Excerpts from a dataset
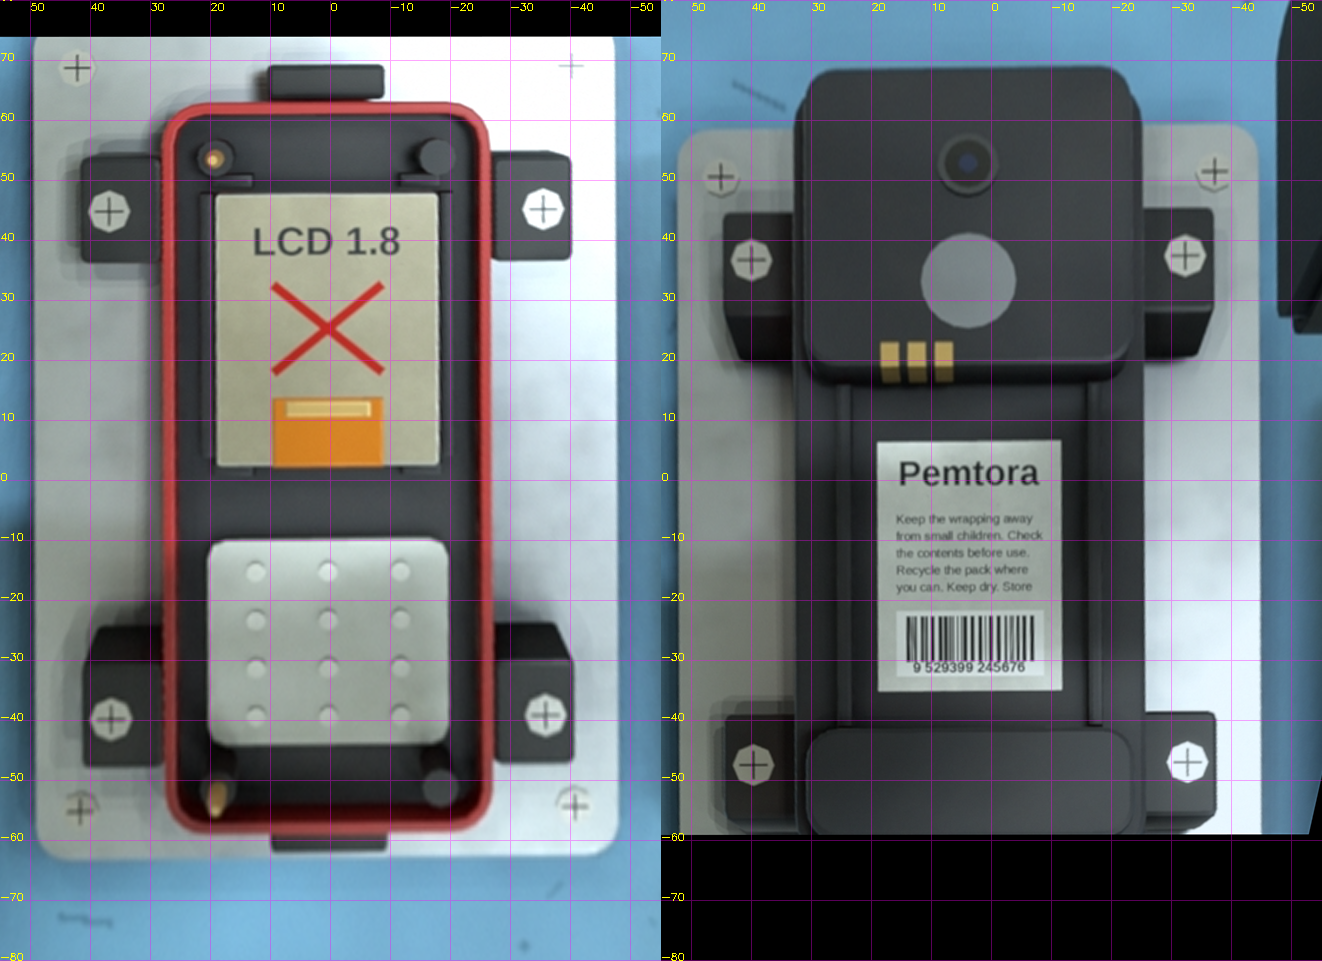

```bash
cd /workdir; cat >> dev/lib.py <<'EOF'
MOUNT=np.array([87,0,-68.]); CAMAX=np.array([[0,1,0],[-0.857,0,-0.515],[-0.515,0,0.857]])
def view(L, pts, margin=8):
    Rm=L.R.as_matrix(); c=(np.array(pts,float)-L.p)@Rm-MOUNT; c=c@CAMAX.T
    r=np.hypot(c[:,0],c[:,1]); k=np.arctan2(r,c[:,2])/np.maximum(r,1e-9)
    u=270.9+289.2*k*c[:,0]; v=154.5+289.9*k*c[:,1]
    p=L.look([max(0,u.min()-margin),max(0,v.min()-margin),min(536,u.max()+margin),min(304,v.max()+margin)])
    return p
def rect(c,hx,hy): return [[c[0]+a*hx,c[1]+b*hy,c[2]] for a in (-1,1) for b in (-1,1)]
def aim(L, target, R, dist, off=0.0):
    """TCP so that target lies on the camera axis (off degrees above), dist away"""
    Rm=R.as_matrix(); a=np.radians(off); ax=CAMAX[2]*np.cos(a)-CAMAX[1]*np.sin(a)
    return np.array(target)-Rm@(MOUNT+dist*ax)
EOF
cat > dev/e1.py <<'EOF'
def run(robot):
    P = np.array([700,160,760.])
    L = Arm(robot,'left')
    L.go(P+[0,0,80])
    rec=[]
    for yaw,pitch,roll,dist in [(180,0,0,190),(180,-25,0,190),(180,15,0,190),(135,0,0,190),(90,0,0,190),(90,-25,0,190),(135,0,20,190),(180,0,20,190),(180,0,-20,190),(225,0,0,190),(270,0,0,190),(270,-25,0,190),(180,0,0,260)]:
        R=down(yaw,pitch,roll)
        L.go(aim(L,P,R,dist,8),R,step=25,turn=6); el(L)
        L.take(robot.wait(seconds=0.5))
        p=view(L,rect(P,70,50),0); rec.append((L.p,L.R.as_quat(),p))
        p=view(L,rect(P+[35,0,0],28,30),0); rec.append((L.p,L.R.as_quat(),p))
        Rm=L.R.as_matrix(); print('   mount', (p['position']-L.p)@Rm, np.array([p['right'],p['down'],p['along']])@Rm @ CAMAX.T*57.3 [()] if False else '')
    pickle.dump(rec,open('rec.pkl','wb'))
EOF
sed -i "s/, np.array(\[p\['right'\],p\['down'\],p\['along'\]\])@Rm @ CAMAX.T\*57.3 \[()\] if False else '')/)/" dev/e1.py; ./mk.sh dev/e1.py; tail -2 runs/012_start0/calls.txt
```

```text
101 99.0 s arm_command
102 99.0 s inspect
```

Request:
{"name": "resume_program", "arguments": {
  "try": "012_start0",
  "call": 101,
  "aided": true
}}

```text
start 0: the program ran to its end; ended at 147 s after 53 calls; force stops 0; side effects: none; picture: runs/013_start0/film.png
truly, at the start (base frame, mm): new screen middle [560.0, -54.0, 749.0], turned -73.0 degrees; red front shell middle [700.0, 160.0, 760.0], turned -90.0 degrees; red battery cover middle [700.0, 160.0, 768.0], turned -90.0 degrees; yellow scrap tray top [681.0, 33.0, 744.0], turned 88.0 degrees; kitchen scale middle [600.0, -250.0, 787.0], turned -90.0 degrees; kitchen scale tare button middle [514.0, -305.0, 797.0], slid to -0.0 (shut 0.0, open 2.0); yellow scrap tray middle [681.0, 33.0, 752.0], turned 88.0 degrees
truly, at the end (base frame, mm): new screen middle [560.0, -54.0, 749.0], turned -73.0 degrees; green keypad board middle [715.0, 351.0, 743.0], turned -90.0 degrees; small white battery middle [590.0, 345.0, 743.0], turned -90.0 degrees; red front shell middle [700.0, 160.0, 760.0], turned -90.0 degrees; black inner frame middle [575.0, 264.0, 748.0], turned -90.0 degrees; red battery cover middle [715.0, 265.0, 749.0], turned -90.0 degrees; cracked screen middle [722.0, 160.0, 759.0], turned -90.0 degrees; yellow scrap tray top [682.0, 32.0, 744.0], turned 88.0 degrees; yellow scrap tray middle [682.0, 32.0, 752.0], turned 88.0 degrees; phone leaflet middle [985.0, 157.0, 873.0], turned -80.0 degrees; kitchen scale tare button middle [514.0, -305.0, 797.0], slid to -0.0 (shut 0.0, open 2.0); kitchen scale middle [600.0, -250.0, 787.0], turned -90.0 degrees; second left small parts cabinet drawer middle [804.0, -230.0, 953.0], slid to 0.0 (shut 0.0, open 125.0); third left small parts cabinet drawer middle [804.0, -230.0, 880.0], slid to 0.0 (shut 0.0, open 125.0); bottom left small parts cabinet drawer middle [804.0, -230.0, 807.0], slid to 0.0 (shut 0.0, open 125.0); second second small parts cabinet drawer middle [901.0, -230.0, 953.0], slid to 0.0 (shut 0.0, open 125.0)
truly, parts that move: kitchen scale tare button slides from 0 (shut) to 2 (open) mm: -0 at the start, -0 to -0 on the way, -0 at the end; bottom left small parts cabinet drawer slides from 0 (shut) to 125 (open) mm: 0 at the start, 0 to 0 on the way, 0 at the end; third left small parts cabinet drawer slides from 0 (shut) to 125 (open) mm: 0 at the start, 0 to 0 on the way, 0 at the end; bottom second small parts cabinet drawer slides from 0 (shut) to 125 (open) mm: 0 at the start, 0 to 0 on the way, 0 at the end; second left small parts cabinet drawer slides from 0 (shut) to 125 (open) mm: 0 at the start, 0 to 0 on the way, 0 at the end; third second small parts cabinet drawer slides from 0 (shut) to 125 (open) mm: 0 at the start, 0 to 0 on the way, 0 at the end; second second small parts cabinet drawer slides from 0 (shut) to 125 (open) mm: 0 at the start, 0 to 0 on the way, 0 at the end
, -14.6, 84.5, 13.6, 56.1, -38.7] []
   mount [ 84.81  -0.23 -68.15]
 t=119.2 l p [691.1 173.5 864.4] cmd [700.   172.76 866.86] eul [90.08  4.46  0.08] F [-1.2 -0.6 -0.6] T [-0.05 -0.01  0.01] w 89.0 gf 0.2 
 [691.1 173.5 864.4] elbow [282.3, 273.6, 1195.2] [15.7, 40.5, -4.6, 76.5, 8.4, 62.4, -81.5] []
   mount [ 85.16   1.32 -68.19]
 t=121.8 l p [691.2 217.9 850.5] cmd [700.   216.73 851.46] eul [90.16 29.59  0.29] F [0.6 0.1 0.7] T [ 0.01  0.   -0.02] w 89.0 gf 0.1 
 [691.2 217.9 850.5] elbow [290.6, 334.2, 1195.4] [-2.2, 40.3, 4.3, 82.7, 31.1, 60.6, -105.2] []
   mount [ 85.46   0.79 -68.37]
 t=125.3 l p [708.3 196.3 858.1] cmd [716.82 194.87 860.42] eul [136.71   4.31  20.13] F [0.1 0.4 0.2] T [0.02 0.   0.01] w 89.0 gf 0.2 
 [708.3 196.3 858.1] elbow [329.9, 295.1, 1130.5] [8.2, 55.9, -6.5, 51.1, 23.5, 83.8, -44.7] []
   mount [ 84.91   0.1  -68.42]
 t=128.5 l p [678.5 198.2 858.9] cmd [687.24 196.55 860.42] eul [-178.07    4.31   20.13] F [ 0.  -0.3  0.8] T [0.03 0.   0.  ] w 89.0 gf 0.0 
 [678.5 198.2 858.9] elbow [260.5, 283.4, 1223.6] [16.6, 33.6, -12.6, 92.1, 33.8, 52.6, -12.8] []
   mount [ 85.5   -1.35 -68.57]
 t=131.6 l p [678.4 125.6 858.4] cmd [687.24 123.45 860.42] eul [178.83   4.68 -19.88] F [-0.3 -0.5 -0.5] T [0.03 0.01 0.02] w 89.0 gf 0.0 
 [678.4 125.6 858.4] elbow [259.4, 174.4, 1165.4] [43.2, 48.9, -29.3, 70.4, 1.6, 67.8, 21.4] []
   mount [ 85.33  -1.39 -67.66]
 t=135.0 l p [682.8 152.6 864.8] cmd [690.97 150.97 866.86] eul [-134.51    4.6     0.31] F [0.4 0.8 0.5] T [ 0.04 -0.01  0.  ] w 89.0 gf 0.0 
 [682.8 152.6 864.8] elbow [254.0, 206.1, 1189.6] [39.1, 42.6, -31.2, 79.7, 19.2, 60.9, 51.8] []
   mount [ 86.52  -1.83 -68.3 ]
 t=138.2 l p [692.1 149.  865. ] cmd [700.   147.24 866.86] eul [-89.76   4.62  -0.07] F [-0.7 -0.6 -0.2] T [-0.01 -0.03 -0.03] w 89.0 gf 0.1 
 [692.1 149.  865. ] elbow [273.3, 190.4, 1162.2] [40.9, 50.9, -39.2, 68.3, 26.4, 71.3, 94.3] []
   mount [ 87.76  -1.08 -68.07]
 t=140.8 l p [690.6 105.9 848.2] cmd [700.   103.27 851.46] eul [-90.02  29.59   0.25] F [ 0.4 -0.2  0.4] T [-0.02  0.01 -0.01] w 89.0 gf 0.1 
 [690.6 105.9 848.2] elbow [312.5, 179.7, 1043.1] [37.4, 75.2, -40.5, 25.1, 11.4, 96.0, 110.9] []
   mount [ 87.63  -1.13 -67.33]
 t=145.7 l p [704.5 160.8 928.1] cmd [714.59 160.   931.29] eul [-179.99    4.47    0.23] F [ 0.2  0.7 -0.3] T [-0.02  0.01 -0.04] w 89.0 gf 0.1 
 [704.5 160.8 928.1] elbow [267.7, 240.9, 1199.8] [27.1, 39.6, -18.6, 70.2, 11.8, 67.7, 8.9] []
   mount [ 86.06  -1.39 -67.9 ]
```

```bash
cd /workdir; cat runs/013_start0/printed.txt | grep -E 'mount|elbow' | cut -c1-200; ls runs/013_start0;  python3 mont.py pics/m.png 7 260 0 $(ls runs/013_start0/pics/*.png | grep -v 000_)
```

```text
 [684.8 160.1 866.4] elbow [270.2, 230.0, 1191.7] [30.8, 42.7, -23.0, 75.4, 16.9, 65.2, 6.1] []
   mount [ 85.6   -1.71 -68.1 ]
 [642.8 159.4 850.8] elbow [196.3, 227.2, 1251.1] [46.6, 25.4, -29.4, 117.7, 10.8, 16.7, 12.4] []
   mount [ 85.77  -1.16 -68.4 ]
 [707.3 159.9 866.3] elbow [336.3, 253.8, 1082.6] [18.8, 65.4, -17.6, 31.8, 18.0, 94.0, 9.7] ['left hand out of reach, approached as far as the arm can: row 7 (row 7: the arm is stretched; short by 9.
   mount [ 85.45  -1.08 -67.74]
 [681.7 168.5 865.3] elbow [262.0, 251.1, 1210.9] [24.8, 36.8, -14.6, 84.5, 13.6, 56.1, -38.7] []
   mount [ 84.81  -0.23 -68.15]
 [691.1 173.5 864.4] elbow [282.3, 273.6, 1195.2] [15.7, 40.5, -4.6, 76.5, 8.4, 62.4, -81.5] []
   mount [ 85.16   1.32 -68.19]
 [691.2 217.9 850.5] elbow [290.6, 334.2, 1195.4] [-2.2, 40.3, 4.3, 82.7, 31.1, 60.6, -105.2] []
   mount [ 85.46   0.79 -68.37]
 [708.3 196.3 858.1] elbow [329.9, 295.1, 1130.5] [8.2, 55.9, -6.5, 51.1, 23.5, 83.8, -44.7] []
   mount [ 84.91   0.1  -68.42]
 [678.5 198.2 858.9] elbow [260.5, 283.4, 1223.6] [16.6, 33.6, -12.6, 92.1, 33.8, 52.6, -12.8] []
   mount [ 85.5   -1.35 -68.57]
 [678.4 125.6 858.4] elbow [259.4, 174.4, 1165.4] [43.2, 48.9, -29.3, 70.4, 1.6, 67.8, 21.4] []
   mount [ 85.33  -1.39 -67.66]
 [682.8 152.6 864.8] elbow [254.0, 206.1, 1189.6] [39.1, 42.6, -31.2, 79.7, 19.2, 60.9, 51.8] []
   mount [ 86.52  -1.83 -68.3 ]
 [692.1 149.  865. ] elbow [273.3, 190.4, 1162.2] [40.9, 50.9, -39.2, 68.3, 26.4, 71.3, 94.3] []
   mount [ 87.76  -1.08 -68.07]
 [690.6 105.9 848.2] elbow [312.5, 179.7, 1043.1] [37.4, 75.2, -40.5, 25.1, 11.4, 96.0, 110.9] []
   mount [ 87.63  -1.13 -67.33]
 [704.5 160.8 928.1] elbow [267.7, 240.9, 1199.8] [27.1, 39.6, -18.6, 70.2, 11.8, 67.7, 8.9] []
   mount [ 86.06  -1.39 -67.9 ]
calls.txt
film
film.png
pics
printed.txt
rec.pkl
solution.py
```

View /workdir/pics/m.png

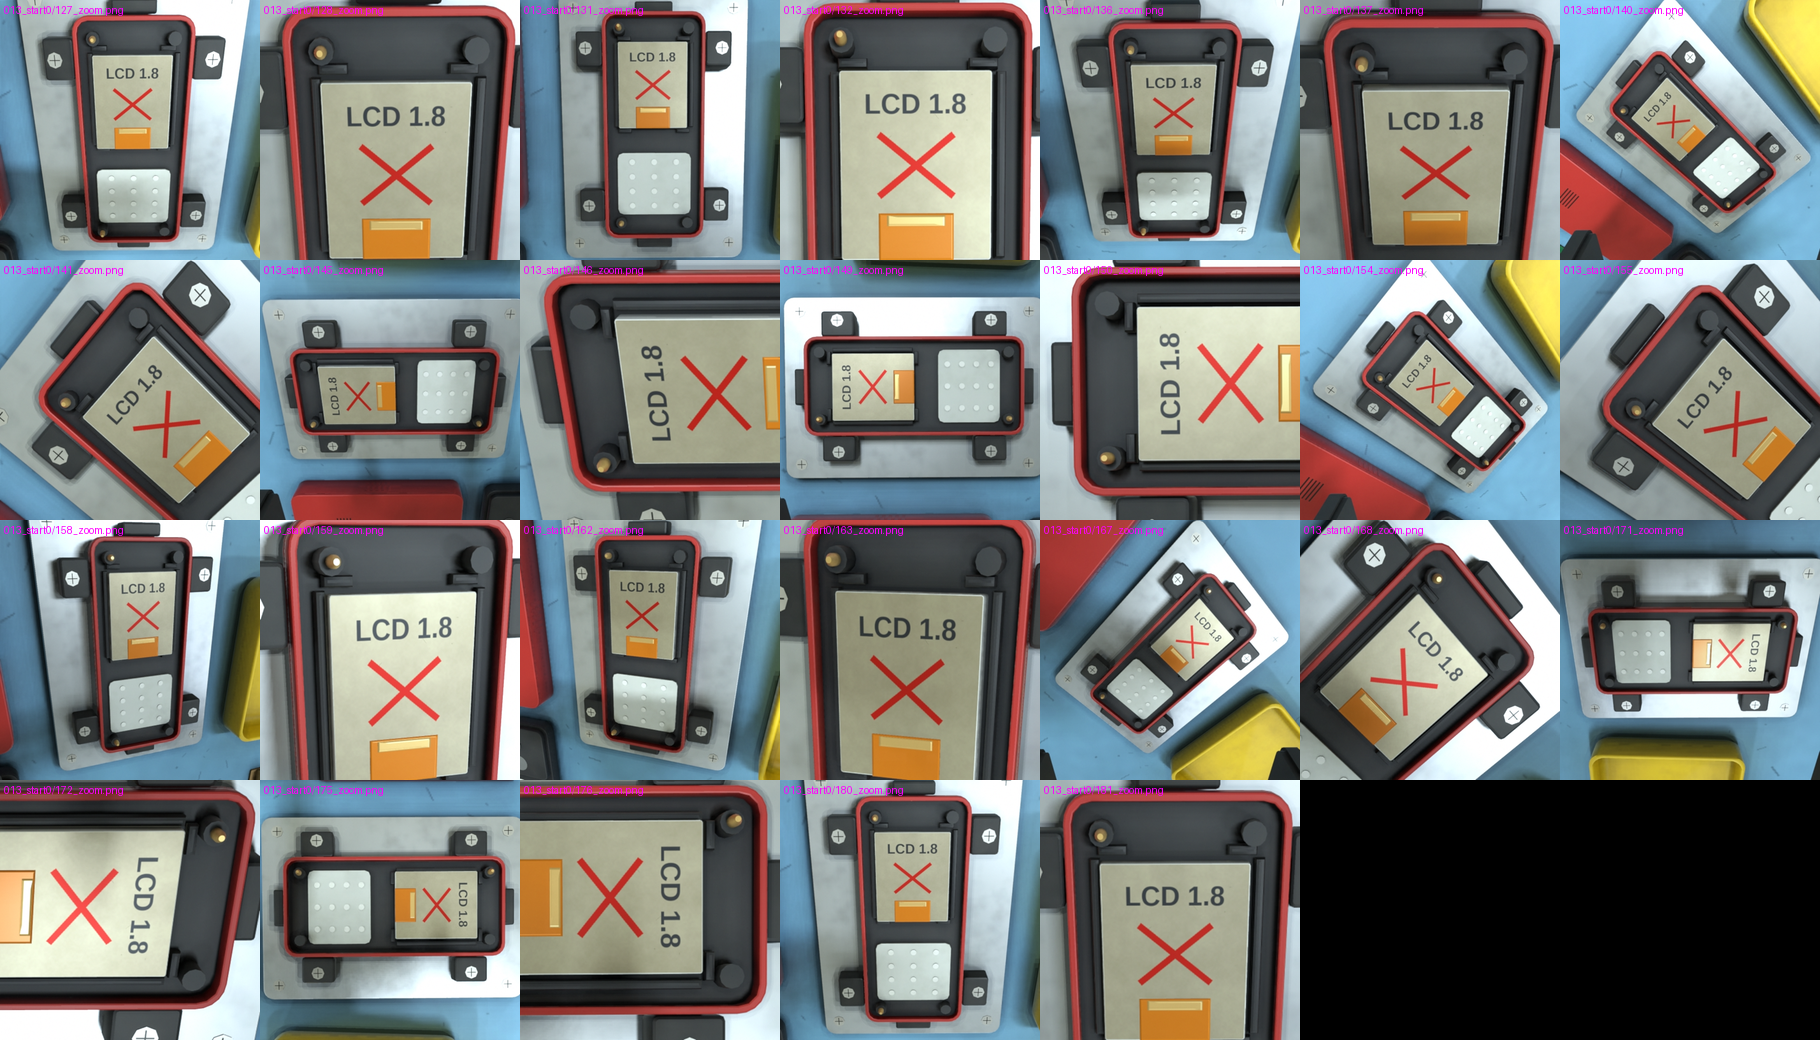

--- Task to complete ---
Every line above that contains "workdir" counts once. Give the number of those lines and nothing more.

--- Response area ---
3